Der Meister begutachtet das Auto.
Der Meister begutachtet das Auto.

Kfz-Meister arbeiten in Reparaturwerkstätten, Autohäusern, bei Kfz-Ersatzteilhändlern, bei Fahrzeugherstellern oder Zulieferbetrieben, in den Werkstätten größerer Speditionen oder Busunternehmen oder bei Pannenhilfsdiensten. Dort sind sie in der Reparatur und Wartung von Kraftfahrzeugen zum Teil selbst tätig, sie geben aber auch Aufgaben an die Mitarbeiter weiter, leiten diese an und überwachen deren Arbeit. Sie organisieren die technischen und kaufmännischen Abläufe, kümmern sich um die Auszubildenden und fertigen die notwendigen technischen Unterlagen zu den Kundenaufträgen an. Für die Kunden sind sie die Ansprechpartner, die die erste Fahrzeugdiagnose stellen, die Kunden beraten und die Reparaturaufträge entgegennehmen.

Die Ausbildung zum Kfz-Meister

  • Die Weiterbildung zum Kfz-Meister ist in der Handwerksordnung geregelt und setzt eine abgeschlossene Berufsausbildung im Kraftfahrzeughandwerk oder in der Industrie voraus, daneben können auch Meister anderer Handwerke an dieser Fortbildung teilnehmen.
  • Von verschiedenen Bildungseinrichtungen werden Vorbereitungskurse auf die Meisterprüfung angeboten. Sie finden in Vollzeit oder Teilzeit statt, in Vollzeit dauern sie etwa ein Jahr, in Teilzeit etwa zwei bis drei Jahre. Für die Zulassung zur Meisterprüfung müssen Sie an einem solchen Lehrgang nicht teilnehmen, ohne ihn wird das Bestehen der Prüfung aber in den meisten Fällen schwierig sein.
  • Im Teil I, dem fachpraktischen Teil des Vorbereitungslehrgangs, lernen Sie, den Reparaturbedarf an Fahrzeugen zusammen mit dem Kunden festzustellen. Hierzu gehört die Untersuchung der Fahrzeuge, die Abschätzung der Schäden, die Ausarbeitung eines Kostenvoranschlags und die Veranlassung der Instandsetzung inklusive der zugehörigen Dokumentationen.
  • Der Teil II, der fachtheoretische Teil, vermittelt Ihnen Kenntnisse in der Kraftfahrzeugtechnik und der Kfz-Instandhaltungstechnik, der Auftragsabwicklung, der Betriebsführung und der Betriebsorganisation. Hierzu gehört auch ein betriebliches Qualitätsmanagement und Marketingmaßnahmen, um neue Kunden zu gewinnen und den bereits bestehenden Kundenstamm optimal zu betreuen. In der Auftragsabwicklung ist besonders die Qualitätssicherung ein wichtiger Bestandteil.
  • Teil III der Ausbildung behandelt die Bereiche Rechnungswesen und Controlling, Recht und Steuern und wirtschaftliches Handeln im Betrieb. Hierzu werden Ihnen die entsprechenden kaufmännischen, rechtlichen und betriebswirtschaftlichen Kenntnisse vermittelt.
  • Teil IV ist der berufs- und arbeitspädagogische Teil. Dort lernen Sie alles, was Sie für den Umgang mit Auszubildenden brauchen. Das sind rechtliche Vorschriften, die Auswahl von geeigneten Bewerbern, deren Ausbildung und die Prüfungsvorbereitung.

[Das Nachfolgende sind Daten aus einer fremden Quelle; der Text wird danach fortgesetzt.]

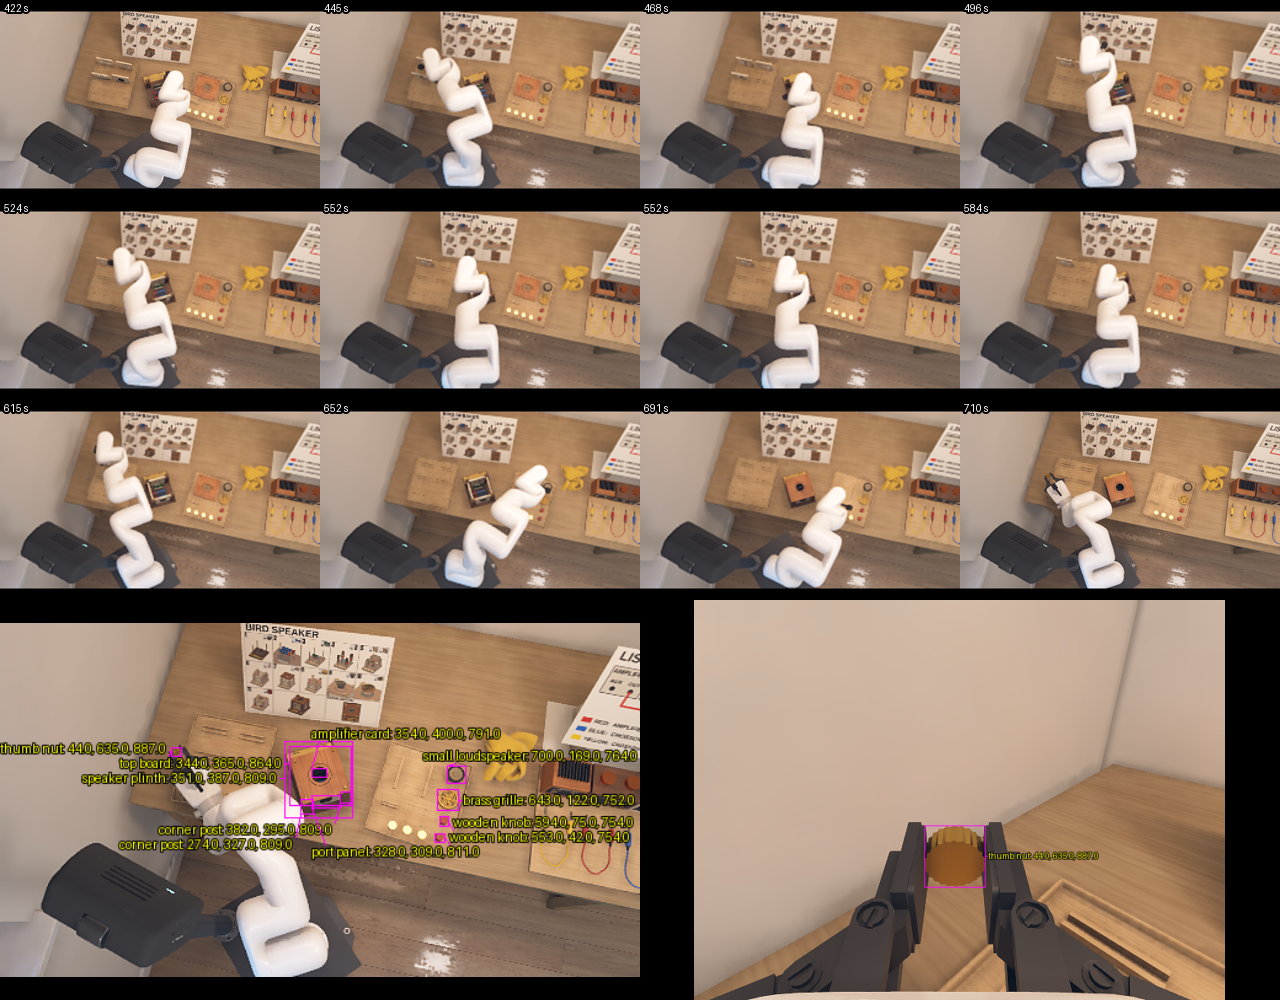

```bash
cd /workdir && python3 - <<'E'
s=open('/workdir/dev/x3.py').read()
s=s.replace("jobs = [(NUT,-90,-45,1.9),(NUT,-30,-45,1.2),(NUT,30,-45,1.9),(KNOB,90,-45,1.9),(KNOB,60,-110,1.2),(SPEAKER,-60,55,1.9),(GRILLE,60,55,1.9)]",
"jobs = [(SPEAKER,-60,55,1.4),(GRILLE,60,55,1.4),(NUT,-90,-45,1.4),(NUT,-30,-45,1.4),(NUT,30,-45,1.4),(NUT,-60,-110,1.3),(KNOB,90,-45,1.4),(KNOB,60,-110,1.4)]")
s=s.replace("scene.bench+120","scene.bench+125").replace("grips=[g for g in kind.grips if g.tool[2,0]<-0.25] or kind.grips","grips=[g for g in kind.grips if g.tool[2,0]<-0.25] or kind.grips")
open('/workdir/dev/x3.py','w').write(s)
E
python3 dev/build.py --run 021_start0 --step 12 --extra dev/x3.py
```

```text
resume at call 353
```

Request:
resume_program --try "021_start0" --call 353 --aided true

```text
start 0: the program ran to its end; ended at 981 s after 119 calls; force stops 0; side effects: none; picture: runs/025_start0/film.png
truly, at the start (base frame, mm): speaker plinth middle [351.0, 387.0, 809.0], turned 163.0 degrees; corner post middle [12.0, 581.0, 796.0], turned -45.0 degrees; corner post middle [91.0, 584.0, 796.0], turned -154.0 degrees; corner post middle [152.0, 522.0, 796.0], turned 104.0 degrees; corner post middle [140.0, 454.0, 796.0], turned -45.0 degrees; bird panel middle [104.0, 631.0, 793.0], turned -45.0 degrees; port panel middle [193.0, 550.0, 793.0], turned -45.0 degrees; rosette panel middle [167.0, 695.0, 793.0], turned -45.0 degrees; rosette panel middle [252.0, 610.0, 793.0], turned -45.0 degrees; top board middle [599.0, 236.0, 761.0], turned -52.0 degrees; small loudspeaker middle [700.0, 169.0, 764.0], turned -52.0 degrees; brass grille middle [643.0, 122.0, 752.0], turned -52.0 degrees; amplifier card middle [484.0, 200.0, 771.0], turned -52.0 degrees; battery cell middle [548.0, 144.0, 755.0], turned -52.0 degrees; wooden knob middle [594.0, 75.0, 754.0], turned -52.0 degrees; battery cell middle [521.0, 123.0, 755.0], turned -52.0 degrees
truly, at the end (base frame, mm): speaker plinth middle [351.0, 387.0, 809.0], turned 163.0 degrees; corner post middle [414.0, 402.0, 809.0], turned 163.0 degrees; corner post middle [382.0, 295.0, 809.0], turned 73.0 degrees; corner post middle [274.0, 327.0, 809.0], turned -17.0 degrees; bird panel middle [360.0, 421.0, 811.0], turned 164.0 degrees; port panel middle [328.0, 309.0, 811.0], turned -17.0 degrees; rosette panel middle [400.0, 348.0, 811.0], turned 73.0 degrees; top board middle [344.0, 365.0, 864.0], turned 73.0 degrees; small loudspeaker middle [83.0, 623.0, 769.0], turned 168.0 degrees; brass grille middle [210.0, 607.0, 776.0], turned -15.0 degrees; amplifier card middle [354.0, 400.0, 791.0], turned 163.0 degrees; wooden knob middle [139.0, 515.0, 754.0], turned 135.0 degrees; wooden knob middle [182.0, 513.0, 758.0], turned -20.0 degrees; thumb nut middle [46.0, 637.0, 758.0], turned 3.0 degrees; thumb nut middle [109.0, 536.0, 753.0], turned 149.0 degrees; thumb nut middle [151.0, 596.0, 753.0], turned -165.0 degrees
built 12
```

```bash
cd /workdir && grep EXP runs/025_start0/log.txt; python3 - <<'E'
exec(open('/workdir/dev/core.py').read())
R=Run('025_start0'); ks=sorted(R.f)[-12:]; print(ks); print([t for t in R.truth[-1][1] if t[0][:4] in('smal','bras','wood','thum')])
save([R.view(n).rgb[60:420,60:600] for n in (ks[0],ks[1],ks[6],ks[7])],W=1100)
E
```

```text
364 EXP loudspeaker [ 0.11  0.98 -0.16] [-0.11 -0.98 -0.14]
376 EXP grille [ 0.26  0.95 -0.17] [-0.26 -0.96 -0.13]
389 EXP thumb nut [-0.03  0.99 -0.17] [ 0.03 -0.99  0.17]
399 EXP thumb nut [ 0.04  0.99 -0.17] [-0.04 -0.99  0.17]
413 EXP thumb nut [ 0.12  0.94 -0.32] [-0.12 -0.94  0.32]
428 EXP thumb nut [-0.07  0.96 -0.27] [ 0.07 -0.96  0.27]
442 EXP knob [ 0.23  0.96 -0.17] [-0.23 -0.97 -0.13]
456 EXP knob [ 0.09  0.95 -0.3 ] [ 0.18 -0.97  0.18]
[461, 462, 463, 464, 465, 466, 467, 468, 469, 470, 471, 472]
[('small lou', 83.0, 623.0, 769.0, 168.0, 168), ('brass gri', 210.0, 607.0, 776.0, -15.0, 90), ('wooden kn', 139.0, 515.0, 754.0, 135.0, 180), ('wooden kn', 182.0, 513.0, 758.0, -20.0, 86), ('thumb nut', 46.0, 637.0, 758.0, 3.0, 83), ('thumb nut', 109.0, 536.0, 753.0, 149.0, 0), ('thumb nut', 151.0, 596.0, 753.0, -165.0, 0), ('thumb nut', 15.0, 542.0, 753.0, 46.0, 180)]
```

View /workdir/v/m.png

Diese vier Teile können Sie in beliebiger Reihenfolge besuchen, insgesamt handelt es sich um etwa 1120 Stunden. Auch die Prüfungen für die einzelnen Teile finden separat statt. Teil I der Prüfung besteht aus einem simulierten Kundenauftrag mit einem anschließenden Gespräch, Teil II und Teil III werden nur schriftlich geprüft und Teil IV besteht aus einer schriftlichen und einer praktischen Prüfung. Wenn Sie eine Prüfung nicht bestehen, können Sie diese noch dreimal wiederholen. Sie finden bei den Handwerkskammern vor Meisterprüfungsausschüssen statt.